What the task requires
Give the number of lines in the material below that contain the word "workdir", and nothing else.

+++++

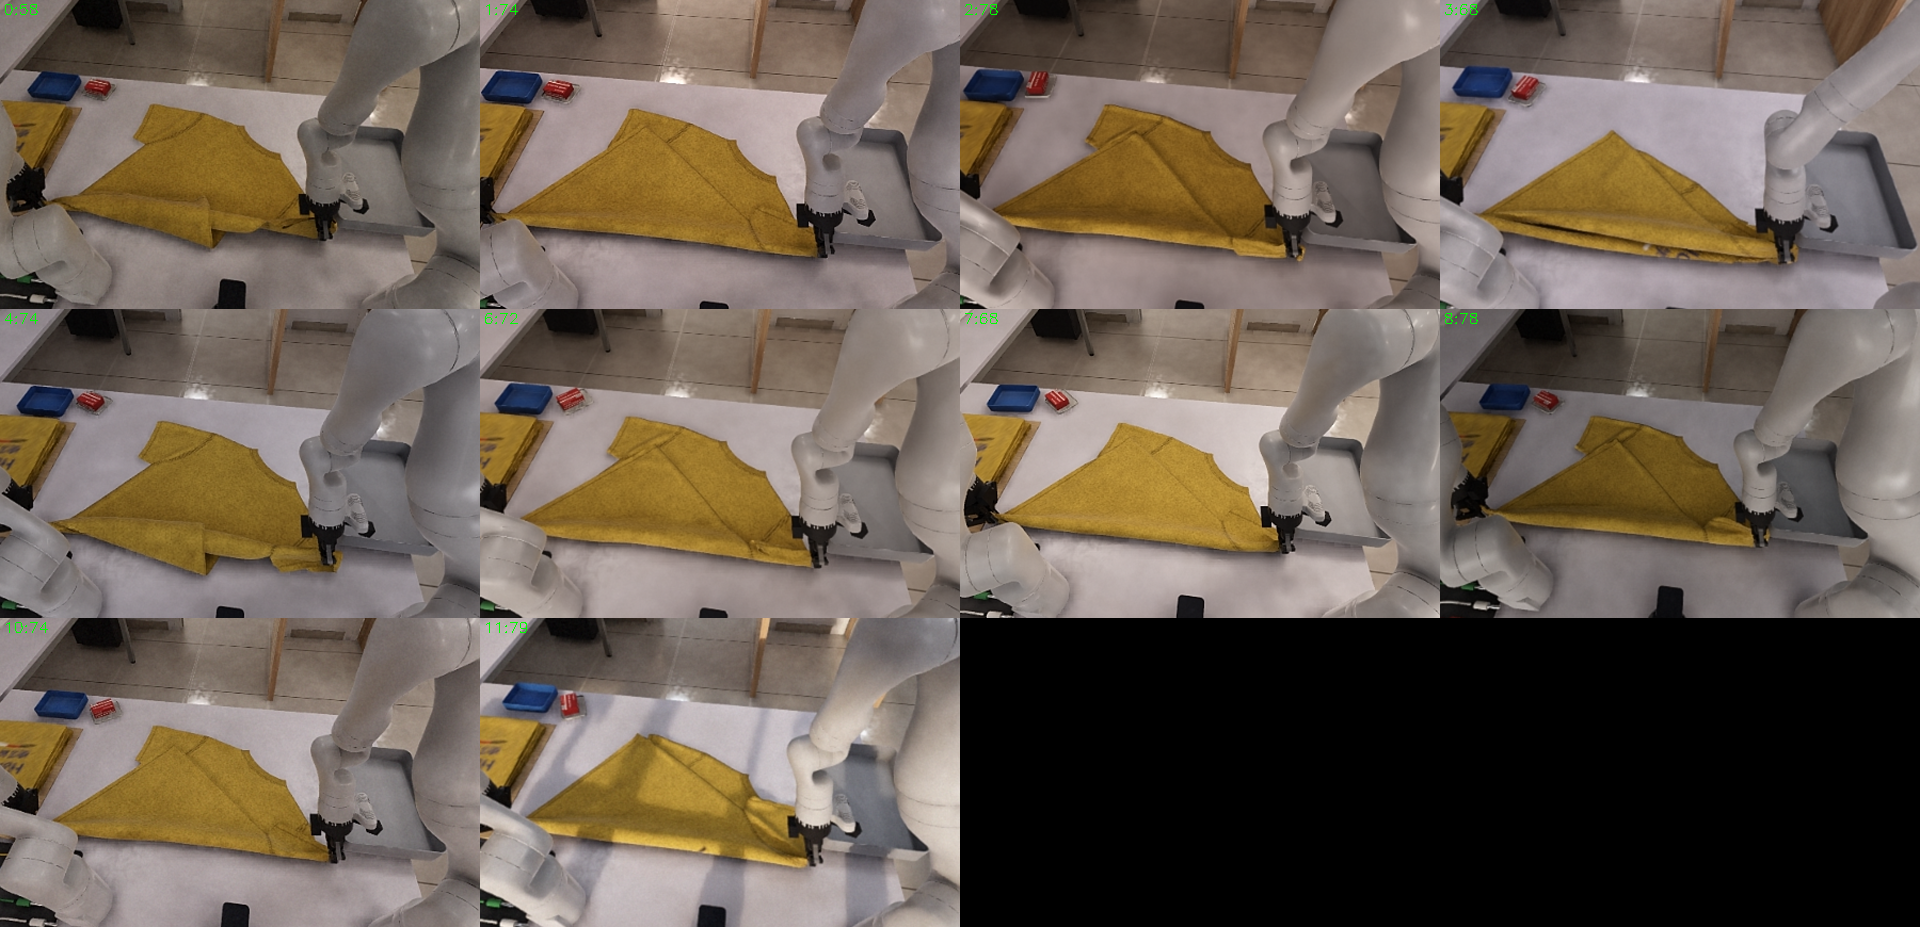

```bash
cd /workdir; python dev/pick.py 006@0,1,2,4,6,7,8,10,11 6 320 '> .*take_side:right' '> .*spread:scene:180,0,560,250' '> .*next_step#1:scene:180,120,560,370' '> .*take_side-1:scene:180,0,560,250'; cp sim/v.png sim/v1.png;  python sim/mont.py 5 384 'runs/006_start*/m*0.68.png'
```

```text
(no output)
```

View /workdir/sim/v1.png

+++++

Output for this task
2